3.       REGULAR COMPENSATION AND BENEFITS.  *  Executive will continue to:

(a)      receive a base salary, in bi-weekly installments, at an annual rate of
         no less than the rate in effect on the date of this Agreement;

(b)      be eligible to participate in the regular incentive compensation
         programs, such as the Management Incentive Plan, Strategic Performance
         Plan and the CIGNA Long Term Incentive Plan, that apply to those
         employees in Executive's Salary Grade, in accordance with the terms of
         those plans, and to accrue benefits under the Supplemental Pension
         Benefit arrangement described in and subject to the provisions of
         Attachment B; and

(c)      be eligible to participate in CIGNA employee benefit and deferred
         compensation plans and fringe benefit programs in accordance with the
         terms of those plans and on the same basis as employees of other CIGNA
         Companies that participate in those plans, except as provided in
         paragraphs 5 and 6 of this Agreement.

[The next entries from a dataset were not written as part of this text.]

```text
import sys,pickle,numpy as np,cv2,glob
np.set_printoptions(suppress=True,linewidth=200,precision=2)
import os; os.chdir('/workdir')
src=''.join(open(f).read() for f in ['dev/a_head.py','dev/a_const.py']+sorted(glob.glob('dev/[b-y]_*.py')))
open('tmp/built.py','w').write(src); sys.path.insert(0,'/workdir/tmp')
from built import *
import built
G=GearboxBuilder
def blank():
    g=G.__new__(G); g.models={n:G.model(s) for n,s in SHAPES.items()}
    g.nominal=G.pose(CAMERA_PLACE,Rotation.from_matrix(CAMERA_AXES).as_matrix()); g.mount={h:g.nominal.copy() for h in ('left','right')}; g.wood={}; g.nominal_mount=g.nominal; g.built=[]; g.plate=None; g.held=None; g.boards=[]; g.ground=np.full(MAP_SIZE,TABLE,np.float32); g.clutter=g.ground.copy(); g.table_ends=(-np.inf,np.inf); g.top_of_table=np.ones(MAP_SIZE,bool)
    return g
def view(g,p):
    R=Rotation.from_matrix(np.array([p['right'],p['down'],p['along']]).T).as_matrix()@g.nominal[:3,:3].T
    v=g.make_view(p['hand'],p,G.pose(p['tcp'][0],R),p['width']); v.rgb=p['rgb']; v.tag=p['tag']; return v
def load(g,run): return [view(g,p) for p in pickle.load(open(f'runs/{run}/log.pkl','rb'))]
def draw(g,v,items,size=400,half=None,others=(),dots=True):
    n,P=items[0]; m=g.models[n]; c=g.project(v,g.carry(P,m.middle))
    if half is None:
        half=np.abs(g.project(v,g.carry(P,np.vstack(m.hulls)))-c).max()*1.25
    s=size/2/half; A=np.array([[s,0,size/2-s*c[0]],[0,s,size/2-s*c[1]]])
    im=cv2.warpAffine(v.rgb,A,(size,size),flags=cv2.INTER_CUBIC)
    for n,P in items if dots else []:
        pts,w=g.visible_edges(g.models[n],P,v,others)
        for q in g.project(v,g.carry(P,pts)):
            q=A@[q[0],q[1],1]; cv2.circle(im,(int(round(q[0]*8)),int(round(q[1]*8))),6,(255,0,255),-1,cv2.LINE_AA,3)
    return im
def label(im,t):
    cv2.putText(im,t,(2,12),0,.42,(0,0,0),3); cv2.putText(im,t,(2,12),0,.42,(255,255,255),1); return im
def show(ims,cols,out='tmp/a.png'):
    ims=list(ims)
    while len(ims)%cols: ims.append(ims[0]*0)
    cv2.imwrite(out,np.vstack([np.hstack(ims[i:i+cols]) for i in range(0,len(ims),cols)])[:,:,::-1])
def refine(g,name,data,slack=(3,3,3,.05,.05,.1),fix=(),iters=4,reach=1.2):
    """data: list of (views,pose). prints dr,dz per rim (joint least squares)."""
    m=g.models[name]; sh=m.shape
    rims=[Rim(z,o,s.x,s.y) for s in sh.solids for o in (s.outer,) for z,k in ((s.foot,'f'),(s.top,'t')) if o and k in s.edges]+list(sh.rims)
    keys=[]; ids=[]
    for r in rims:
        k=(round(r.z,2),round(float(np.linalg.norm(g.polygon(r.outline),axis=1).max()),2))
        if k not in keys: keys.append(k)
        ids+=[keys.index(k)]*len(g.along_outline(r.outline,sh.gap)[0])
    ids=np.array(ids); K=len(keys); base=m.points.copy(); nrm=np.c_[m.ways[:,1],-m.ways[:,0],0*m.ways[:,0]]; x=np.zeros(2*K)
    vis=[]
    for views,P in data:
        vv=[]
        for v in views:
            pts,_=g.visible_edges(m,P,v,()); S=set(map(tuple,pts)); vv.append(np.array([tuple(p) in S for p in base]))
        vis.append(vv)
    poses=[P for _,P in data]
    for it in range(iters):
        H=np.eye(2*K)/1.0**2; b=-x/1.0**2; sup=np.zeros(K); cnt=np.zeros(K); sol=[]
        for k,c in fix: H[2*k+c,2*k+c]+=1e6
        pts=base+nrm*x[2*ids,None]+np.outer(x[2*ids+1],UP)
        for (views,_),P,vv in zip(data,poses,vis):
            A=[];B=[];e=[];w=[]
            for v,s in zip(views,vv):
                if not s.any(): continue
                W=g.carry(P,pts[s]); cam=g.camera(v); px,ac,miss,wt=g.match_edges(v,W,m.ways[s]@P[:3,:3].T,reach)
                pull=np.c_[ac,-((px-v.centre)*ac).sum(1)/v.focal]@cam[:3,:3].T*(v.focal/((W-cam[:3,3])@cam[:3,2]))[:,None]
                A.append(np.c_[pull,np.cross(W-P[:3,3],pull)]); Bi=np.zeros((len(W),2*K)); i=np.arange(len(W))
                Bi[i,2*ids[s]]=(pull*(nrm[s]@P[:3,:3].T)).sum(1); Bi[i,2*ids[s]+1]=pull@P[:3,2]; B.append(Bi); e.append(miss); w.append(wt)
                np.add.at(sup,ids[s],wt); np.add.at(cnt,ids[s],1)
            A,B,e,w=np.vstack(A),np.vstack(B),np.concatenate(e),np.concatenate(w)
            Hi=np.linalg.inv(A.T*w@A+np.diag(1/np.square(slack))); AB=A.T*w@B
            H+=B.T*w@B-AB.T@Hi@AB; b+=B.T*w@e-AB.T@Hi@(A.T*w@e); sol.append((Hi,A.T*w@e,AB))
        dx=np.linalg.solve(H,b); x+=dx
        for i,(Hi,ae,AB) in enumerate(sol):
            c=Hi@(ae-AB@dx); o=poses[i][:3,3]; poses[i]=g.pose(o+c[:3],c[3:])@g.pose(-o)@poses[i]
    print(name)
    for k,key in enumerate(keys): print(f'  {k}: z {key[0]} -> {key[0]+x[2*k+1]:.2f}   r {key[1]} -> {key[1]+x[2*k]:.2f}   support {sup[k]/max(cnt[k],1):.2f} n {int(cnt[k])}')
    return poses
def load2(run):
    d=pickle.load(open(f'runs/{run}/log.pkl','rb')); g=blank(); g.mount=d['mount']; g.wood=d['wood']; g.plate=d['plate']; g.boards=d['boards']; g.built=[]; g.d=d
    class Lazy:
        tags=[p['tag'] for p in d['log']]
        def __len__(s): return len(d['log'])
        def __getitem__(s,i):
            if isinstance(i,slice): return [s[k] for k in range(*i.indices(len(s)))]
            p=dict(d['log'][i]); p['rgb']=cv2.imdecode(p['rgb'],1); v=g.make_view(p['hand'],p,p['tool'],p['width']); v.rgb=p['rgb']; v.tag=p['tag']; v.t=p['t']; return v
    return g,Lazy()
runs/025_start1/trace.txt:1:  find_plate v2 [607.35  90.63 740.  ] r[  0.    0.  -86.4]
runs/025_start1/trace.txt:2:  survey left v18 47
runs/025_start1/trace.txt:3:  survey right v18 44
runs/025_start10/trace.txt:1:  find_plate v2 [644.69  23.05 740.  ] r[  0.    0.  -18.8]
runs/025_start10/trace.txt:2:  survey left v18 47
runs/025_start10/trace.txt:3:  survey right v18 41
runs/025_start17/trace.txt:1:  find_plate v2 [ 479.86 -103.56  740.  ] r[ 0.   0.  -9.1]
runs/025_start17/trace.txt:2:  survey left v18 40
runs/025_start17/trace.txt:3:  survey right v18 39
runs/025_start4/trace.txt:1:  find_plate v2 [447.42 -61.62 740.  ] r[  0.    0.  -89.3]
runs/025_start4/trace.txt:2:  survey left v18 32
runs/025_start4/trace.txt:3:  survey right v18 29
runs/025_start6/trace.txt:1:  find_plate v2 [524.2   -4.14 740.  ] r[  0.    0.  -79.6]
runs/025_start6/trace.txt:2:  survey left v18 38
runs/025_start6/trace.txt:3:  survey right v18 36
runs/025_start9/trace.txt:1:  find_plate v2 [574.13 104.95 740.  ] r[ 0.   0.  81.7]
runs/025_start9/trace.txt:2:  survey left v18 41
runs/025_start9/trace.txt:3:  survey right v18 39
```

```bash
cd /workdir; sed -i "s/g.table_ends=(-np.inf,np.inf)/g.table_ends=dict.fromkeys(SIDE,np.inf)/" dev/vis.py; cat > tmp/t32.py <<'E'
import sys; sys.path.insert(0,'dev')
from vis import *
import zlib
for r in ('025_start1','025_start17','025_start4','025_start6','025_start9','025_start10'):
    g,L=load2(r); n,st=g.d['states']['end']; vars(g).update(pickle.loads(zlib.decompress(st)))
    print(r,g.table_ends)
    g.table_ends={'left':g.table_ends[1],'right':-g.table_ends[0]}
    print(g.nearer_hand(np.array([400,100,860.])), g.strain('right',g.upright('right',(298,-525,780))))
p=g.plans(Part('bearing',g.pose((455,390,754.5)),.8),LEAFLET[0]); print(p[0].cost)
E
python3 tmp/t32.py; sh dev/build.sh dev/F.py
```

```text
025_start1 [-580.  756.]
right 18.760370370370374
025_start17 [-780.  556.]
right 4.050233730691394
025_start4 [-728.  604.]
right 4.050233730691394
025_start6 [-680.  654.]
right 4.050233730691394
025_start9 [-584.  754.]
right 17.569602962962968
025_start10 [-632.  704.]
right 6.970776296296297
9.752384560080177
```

4. SPECIAL INCENTIVE COMPENSATION PROGRAM. Executive will be eligible to
participate in the Special Incentive Compensation Program described in
Attachment A to this Agreement.


   
5. CIGNA SEVERANCE PAY. Executive agrees that, * the benefits and payments under
the Special Incentive Compensation Program shall replace any severance pay
benefits to which Executive might otherwise become entitled under the CIGNA
Severance Plan should his employment with any CIGNA Company * be terminated * .
Accordingly, * , Executive shall have no right to any benefits to which he might
otherwise have become entitled under the CIGNA Severance Plan *.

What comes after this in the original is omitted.